Compilation album by various artists
- Released: June 12, 2020
- Length: 49:28
- Label: Noisemakers

Singles from Pop Machine the Album
- "Alapaap" / "Minsan" Released: October 4, 2019; "Tindahan ni Aling Nena" / "Julie Tearjerky" Released: November 8, 2019; "Huwag Kang Matakot" / "Maskara" Released: December 6, 2019; "Poorman's Grave" / "Kailan" Released: February 28, 2020; "Shake Yer Head" Released: March 20, 2020; "Maselang Bahaghari" Released: March 27, 2020; "Light Years" Released: April 3, 2020; "Toyang" Released: May 1, 2020;

= Pop Machine the Album =

Pop Machine the Album: A Collective of Artists Turning Heads This 2020 is the third tribute album to the Philippine alternative rock band Eraserheads.

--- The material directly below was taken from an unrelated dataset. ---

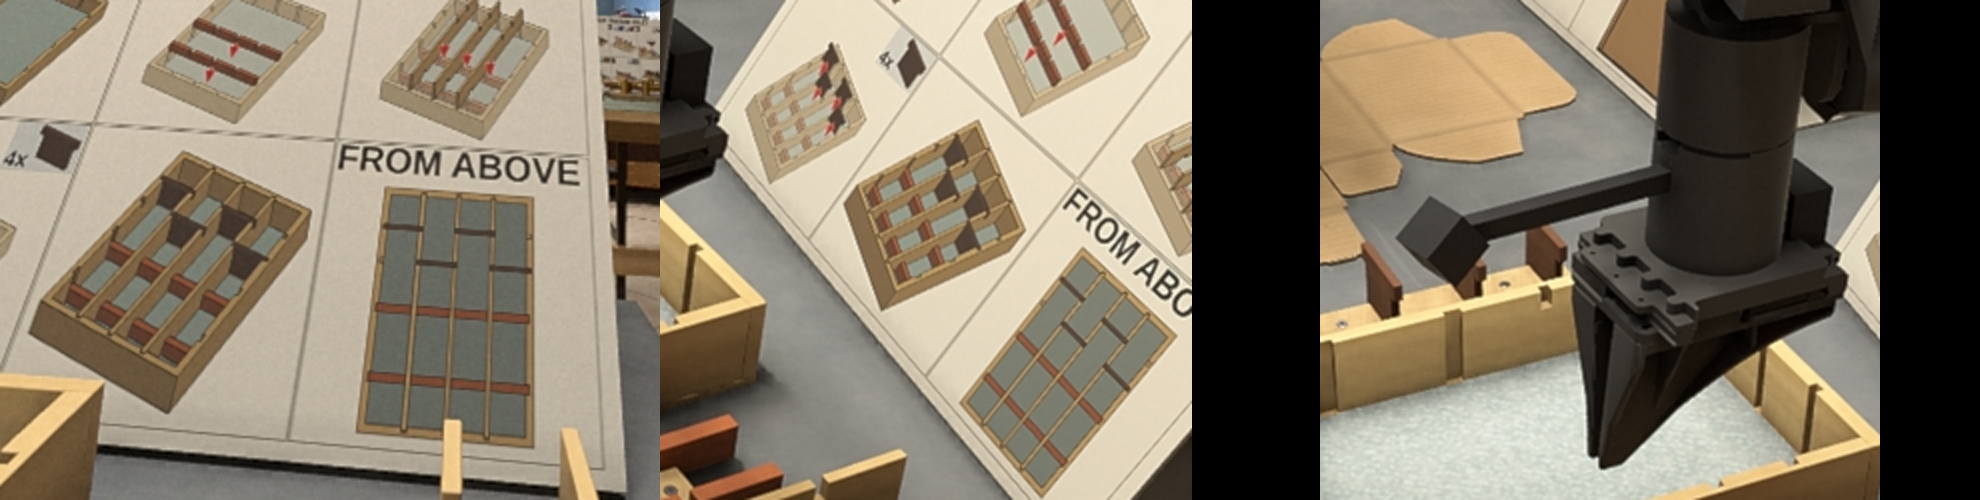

It was released on June 12, 2020 by Noisemakers. The album features covers of Eraserheads songs as performed by Filipino artists, which were gradually released throughout late 2019 and early 2020. The title comes from the song “Pop Machine” from the band’s sixth album Natin99 (1999).

==Content==
Leanne and Naara shared their experience covering "Alapaap" in an interview with Bandwagon Asia. "One of the really exciting things that we got to do for this track was the vocals," they said. "We just went crazy with it. It helped us get into this carefree mindset that is the very essence of this song."

According to Lola Amour bassist Raymond King, his band's cover of "Shake Yer Head" was inspired by the song "Signed, Sealed, Delivered I'm Yours" by Stevie Wonder.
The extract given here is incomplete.